One of the most baffling puzzles of astrophysics are radio bursts. They are extremely bright flashes of light with radio wavelengths – but last just milliseconds. See https://phys.org/print462533952.html … where it is revealed that scientists know very little about them. Dozens of theories have been proposed but none are set in stone, it would seem, but you would not know this without being told. What they are going to do is create a catalogue of the versions and then mark them up by the pros and cons. Other scientists are able to weigh in on the subject. The problem will be solved by international co-operation – or that is the hope.

At https://phys.org/print462705375.html … a new way to create Saturn's radiation belts has been aired in Nature Communications (November of 2018). Energetic charged particles are trapped in the magnetic field and form doughnut shaped zones near the planet (radiation belts), the equivalent of Van Allen belts around the Earth …

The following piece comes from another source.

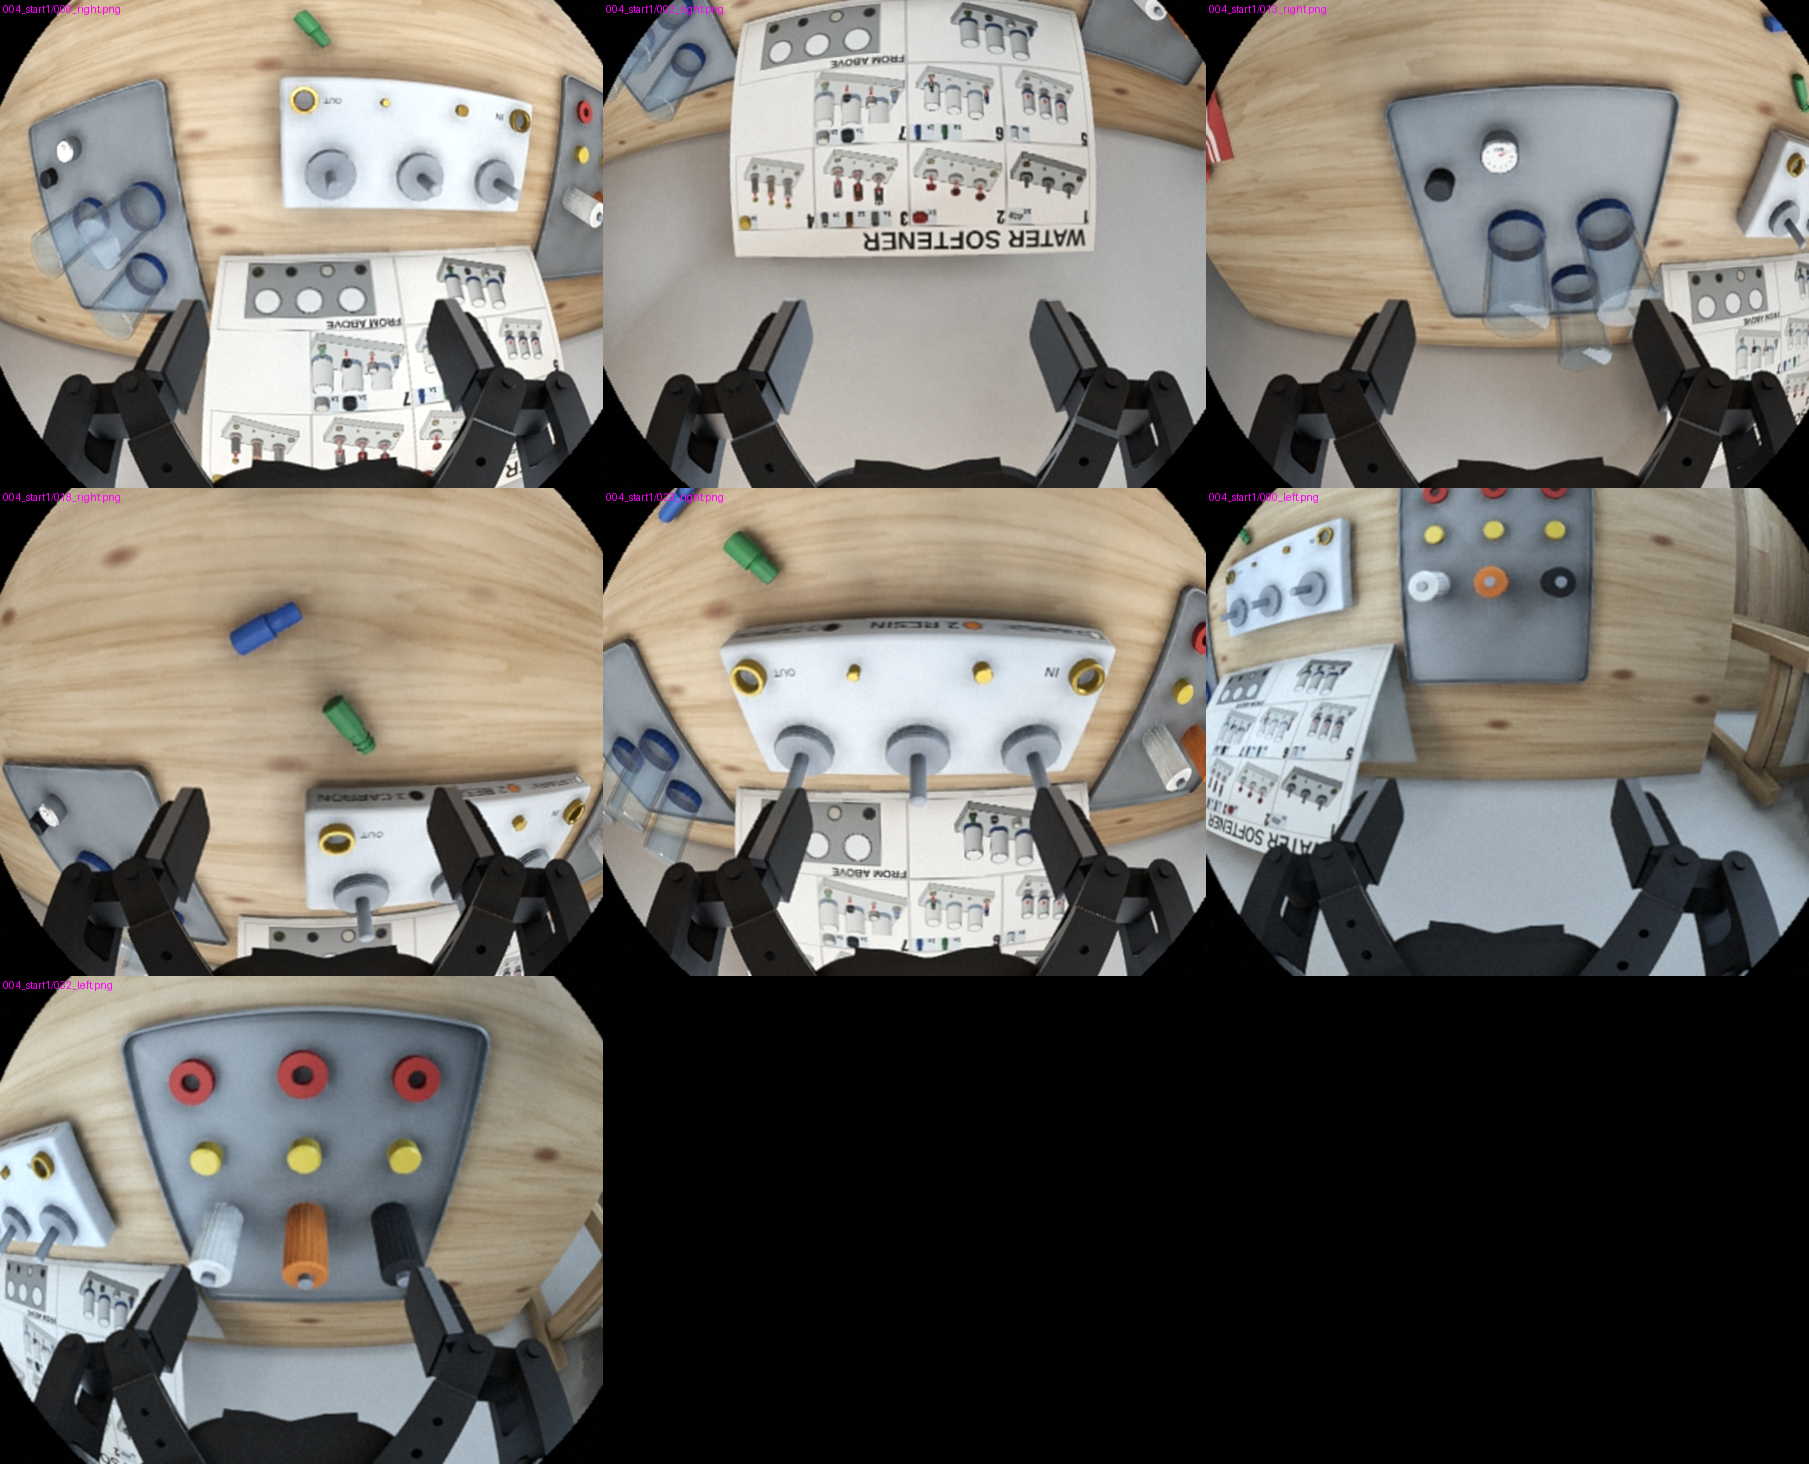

   … data from the Cassini mission seems to show that radial differences are not responsible for accelerating high energy particles. Instead, it is proposed, another form of plasma they call a Z mode wave, is involved. Emma Woodfield of the British Antarctic Survey says this is a different way to create a radiation belt. She added, people might think that planets are just chunks of rock travelling through empty space but this is not true. Each planet interacts with particles (and plasma) in space in a complex, unique, and exquisite way. Yuri Shprits of the German Research Centre for the Geosciences, says it is critical to understand extreme radiation environments on the outer planets. The team claims that electrons accelerating by Z mode waves is a more rapid process than energising electrons via radial diffusion (as far as Saturn is concerned).